A refreshingly fair deal for tea growers at last
BUYING British is a way for consumers to support farmers and keep Britain farming. But what about food that cannot be grown in this country such as tea and coffee?
One way of helping growers in developing countries achieve a decent return from their small farms is to buy fair trade tea and coffee. Fair trade products are marketed by companies which offer farmer suppliers a fair deal. Standards are endorsed by the Fairtrade Foundation, whose members include leading charities such as Oxfam.
Ugandan farmers, Polly Trikwendera and Jossiah Kinanga, recently visited the UK to help promote the launch of a new fair trade tea called Teadirect. Mr Trikwendera has a 4ha (10-acre) farm in Bushenyi, western Uganda and is chairman of the local tea factory. His is one of the biggest farms in the area, most are 0.4ha (1 acre) and average earnings just £300 a year.
Tea is an important crop for small growers because it can be harvested throughout the year to provide a regular income, says Mr Trikwendera. The green leaf is processed in the factory, owned by the growers since privatisation in 1995, and sent to the market in Mombasa more than 700 miles away. The growers hoped privatisation would boost incomes through dividends on factory profits but despite producing top quality tea, in the highest grades, returns are very low and many cannot afford to educate their children or pay for health care for their families.
Mr Kinanga, who is chairman of the Kayonza tea factory in Western Uganda, says seasonal price slumps are the biggest problem facing growers. Tea grows very well under heavy rainfall and high temperatures which means production peaks during the two rainy seasons. Consequently the Mombasa market is swamped twice a year with tea from Uganda, Tanzania and Kenya and prices plummet. This year, says Mr Kinanga, prices fell far below the cost of production.
* Benefit growers
In future Mr Kinanga hopes the move to supply Teadirect will benefit growers. Teadirect is offering a social premium payment of about 50p/kg which he hopes will help to protect them from price fluctuations. But the money will not be paid to individuals. "Our problems, such as poor roads, schools and health services are not individual but social. They affect the whole community so we intend to use the premium to benefit all the farmers as a group," says Mr Kinanga.
The tea growers also hope Teadirect will shortly introduce a minimum price to ensure prices do not fall below production cost. Humphrey Pring, marketing director of the fair trade company Cafedirect, which has launched Teadirect, says there is still more research to do before a minimum price can be set. "The volatility of the world price of tea is a problem for growers selling tea through auctions, which is how the majority of sales are conducted.

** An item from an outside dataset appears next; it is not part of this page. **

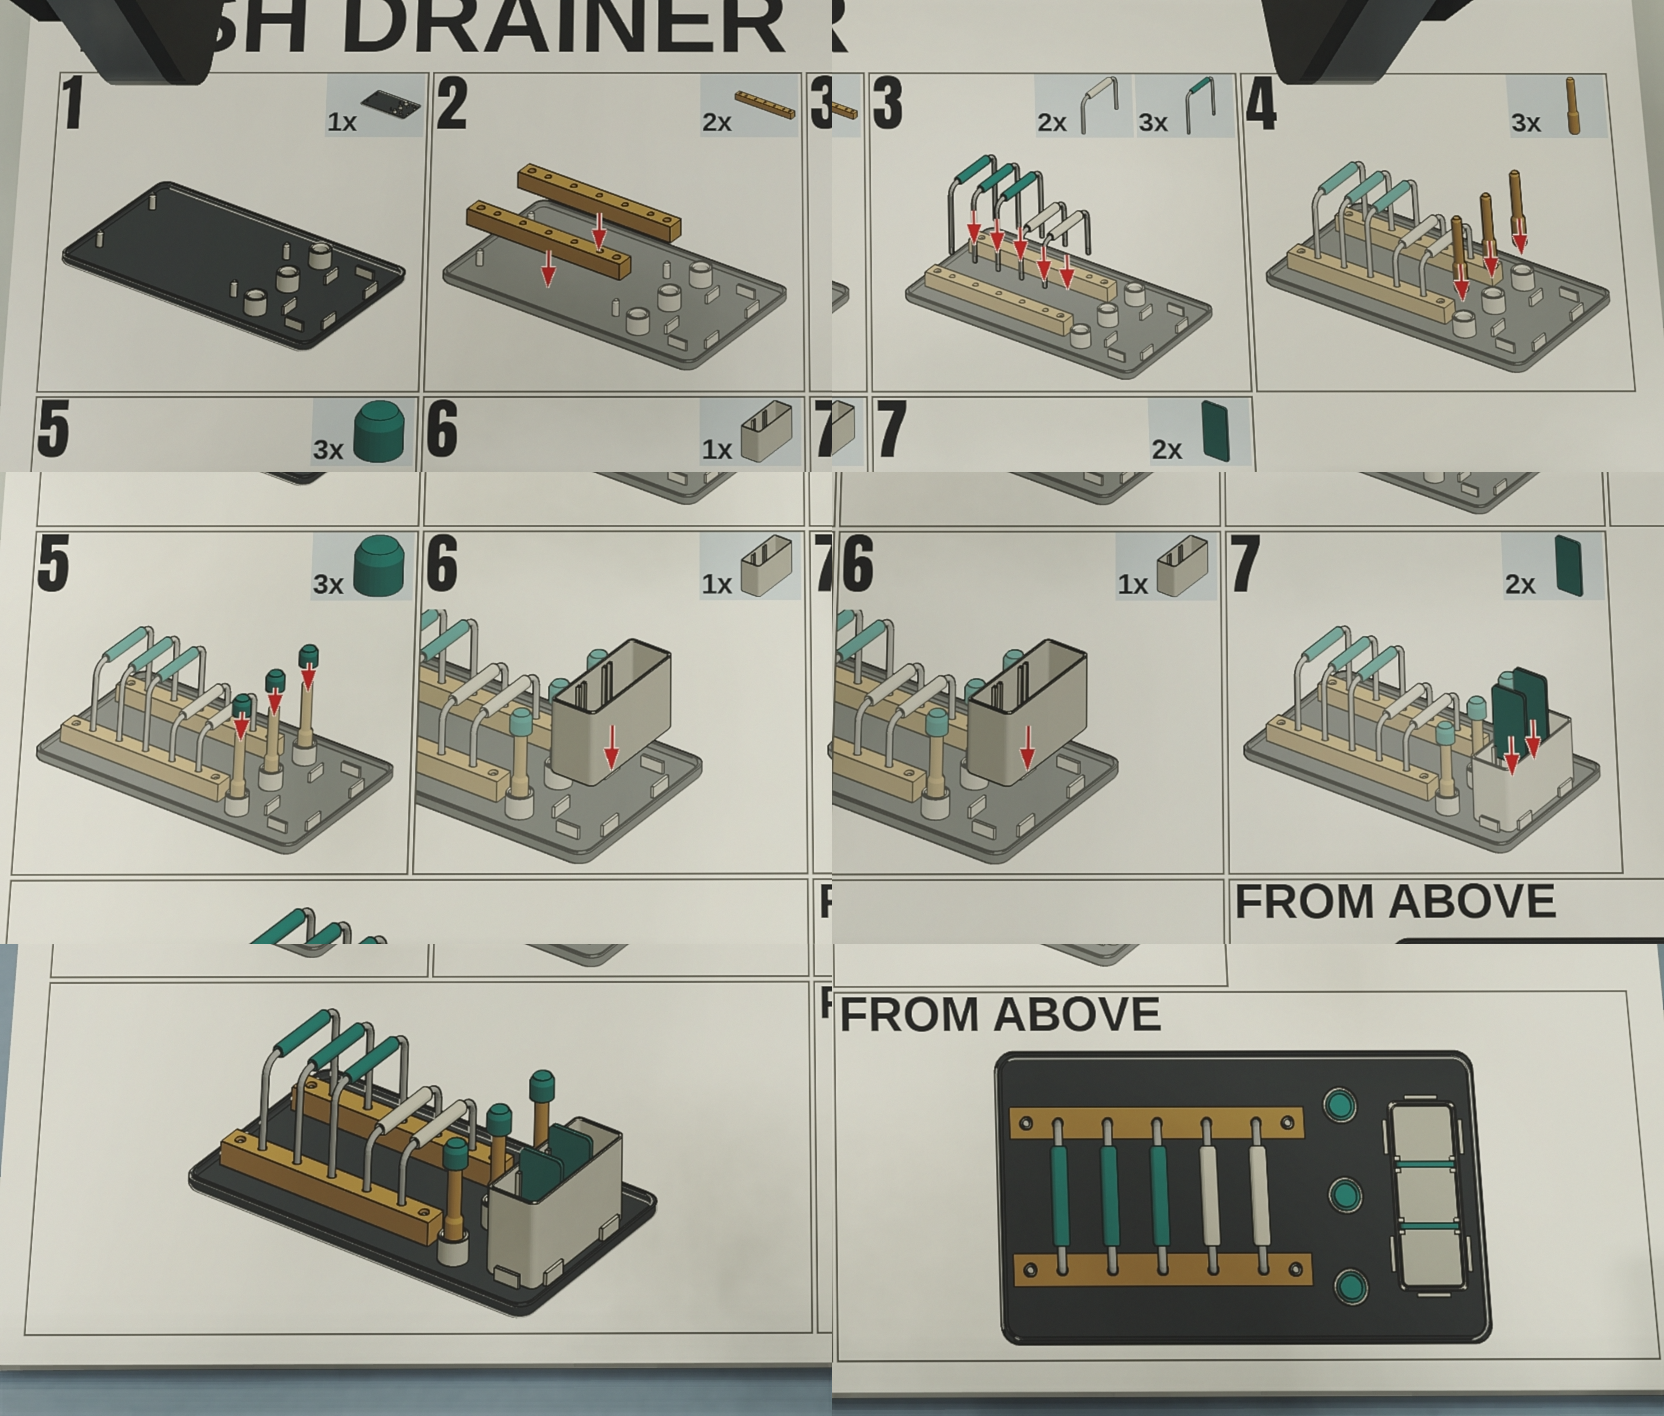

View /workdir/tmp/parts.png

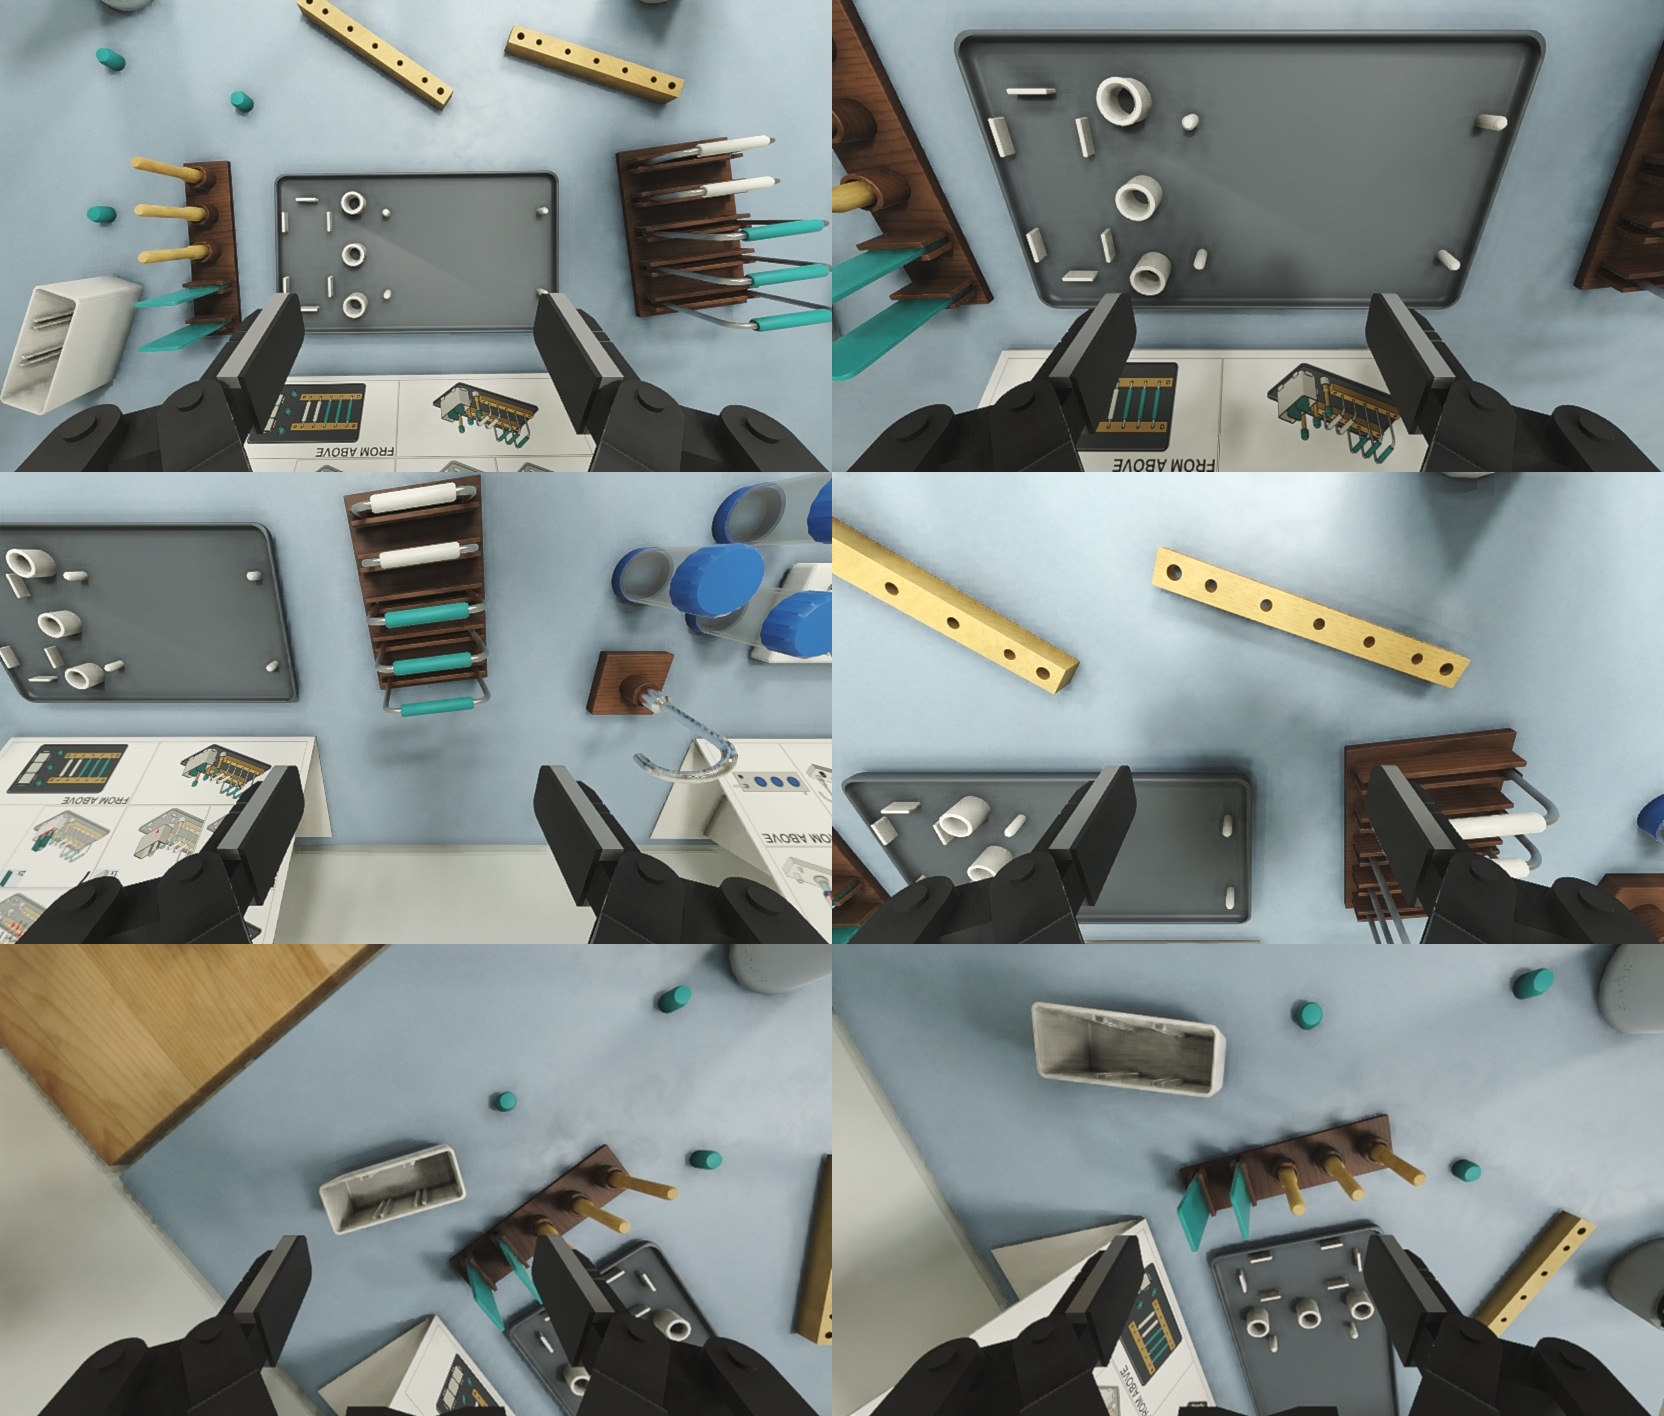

Mr Pring adds that as a fair trade company, Cafedirect aims to maximise the income and security of growers through the social premium payment, which boosts growers returns by an extra 26%. And for consumers it offers a top-quality tea which tastes as good, if not better, than familiar household brand names.
* Sensible idea
"Once consumers come into contact with the fair trade idea they like it a lot. It seems a decent, sensible way to do business globally. Its not charity, but its a new way of doing business with the Third World that is transparent, non-exploitative and mutually beneficial and that is a very refreshing change for many consumers," says Mr Pring.